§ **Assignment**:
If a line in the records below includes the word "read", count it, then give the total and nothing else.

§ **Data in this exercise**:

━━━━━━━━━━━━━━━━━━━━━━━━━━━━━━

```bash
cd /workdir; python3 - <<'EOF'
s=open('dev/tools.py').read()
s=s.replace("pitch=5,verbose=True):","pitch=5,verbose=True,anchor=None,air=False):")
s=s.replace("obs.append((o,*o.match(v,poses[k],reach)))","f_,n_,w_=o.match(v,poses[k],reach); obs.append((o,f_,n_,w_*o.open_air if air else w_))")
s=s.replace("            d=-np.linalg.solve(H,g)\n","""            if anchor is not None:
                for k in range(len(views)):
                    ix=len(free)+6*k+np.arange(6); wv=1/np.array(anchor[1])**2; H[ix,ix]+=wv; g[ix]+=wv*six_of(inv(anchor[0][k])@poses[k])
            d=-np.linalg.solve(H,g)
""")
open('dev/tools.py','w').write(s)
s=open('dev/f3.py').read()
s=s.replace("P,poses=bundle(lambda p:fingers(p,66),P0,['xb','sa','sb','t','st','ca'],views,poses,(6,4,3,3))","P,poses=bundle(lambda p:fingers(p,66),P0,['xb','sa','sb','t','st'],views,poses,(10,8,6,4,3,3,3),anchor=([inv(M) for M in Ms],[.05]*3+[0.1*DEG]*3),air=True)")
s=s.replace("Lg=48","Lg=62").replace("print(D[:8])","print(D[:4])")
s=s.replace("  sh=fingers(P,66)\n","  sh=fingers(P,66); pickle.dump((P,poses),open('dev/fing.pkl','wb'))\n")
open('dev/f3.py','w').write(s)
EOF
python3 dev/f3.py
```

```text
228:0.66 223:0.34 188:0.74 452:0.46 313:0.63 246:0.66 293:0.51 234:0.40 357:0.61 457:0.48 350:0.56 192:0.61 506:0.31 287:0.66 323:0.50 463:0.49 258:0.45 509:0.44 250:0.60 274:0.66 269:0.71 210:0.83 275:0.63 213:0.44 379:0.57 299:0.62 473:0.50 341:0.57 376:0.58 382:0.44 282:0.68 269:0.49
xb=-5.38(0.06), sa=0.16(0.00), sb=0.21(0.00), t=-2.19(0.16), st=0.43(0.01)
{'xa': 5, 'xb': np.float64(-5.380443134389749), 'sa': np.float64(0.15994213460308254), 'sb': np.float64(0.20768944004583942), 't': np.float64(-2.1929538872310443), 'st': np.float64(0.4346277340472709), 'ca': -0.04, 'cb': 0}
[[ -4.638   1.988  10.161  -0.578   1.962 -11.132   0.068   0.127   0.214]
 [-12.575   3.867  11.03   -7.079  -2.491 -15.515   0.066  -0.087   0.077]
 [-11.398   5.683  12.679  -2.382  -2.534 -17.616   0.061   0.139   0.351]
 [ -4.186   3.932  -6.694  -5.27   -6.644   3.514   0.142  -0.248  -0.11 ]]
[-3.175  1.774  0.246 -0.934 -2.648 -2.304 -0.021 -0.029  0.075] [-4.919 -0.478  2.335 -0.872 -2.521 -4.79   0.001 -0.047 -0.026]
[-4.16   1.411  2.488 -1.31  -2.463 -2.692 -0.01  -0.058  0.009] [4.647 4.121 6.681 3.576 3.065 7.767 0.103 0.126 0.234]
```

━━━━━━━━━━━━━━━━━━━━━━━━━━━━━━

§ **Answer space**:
2